Former state official known as climate change contrarian
Patrick J. Michaels, a climate scientist who spoke out often and brashly against the prevailing view that climate change needs urgent attention, becoming a favorite of climate change doubters and a target of criticism by those advocating action on greenhouse gases and in other areas, died July 15 at his home in Washington. He was 72.
The Competitive Enterprise Institute, where he had been a senior fellow since 2019, announced his death. No cause was given.
Michaels was a visible and polarizing figure in the climate change debate — partly because of his stridency and partly because, unlike many politicians and other policymakers, he had scientific credentials. He held a doctorate in ecological climatology from the University of Wisconsin at Madison, was for decades a professor of environmental sciences at the University of Virginia and Virginia’s state climatologist, and had published in scientific journals.
He spoke out forcefully against what he saw as environmental alarmism, in books and opinion articles and in appearances on television news shows and before governmental committees.
His critics said his ties to the libertarian Cato Institute, where he was director of the Center for the Study of Science for years before moving to the Competitive Enterprise Institute, made his pronouncements suspect, as did his backing from fossilfuel interests, including his acceptance of $100,000 from a Colorado utility, the Intermountain Rural Electric Association.
“This is a classic case of industry buying science to back up its anti-environmental agenda,” Frank O’Donnell, president of the Washington advocacy group Clean Air Watch, said in 2006 when the Colorado connection was reported.
Michaels contended that whatever warming there might be was incremental enough that humanity would adapt. The alarmism brought to the issue, he said, was actually causing people to care less, not more.
“You can only tell people that the world is going to end so many times,” he said during a 2017 interview on Carolina Journal Radio, “and when they notice the sun keeps rising, they tend to discount these predictions.”

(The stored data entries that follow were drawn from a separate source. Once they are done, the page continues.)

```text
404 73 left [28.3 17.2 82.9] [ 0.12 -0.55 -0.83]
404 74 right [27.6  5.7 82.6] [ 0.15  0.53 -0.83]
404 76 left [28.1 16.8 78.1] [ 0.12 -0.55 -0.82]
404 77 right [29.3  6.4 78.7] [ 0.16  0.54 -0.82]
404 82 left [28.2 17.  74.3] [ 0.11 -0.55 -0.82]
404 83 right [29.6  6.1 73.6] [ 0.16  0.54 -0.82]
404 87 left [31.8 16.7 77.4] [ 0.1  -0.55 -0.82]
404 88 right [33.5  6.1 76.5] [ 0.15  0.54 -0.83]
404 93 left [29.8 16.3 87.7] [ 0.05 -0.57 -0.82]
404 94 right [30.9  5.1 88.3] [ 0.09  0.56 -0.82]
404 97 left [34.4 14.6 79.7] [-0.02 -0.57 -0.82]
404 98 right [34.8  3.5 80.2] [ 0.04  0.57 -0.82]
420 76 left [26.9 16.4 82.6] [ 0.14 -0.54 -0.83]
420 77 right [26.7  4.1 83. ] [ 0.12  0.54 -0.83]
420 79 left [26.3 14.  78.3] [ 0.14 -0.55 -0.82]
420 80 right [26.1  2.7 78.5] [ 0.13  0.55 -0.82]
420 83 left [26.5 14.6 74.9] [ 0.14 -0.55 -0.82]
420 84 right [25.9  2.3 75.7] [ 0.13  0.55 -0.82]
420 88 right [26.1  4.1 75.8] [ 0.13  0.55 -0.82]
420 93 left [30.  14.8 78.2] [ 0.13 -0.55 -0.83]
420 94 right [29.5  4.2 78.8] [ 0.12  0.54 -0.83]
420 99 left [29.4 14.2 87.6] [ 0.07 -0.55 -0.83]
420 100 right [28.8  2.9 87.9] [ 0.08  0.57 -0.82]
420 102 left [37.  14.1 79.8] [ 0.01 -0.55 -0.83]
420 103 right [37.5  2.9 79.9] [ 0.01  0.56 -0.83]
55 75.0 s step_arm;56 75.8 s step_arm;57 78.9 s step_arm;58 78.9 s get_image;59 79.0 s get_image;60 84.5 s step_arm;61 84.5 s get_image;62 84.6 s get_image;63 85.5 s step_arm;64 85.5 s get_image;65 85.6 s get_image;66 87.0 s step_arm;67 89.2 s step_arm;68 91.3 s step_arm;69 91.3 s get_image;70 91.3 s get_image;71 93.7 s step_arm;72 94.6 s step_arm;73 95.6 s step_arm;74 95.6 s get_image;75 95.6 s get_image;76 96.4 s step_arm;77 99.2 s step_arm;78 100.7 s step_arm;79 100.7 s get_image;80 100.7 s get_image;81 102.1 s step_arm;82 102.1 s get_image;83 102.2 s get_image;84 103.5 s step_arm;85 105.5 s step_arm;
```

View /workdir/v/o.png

Michaels became Virginia’s climatologist in 1980, a position that carried with it teaching duties at the University of Virginia and brought him a lot of questions that had nothing to do with climate change.
As he told The Daily Progress of Charlottesville in 1991, an insurance company might call wanting to know if the ground was really frozen on the date that a customer claimed she slipped on ice, or whether it was really raining on the date of a particular car accident.
Michaels began speaking out on environmental matters more than 40 years ago. He was concerned, he said, that alarmism would lead to hastily formulated policies and programs that would do more harm than good.
“Our policy should be commensurate with the state of our scientific knowledge,” he told the House energy and power subcommittee in 1989.
He didn’t deny that the planet might be warming. But he questioned whether human interventions would make much difference, and he challenged models that projected imminent global calamity.
“An expensive (read $6 trillion) attempt to prevent an effective doubling of CO2 will almost certainly fail, and at best will slow it down a few years,” he wrote in a 1990 opinion article in USA Today. “If we go down this road, we therefore may face (1) an impoverished world waiting for a warming that never occurs or (2) a world too poor to adapt to a climate disaster.”
Michaels wrote or co-wrote a number of books. In the preface to “Climate of Extremes: Global Warming Science They Don’t Want You to Know” (2009), a book he wrote with Robert C. Balling Jr., he explained his decision to leave the climatologist job and U.Va. He said then-Gov. Tim Kaine was muzzling him, and that other state climatologists who were questioning climate change dogma were feeling similar pressures.
“What is so scary that some governors don’t want you to know it?” he wrote. “Apparently it is this: The world is not coming to an end because of global warming. Further, we don’t really have the means to significantly alter the temperature trajectory of the planet.”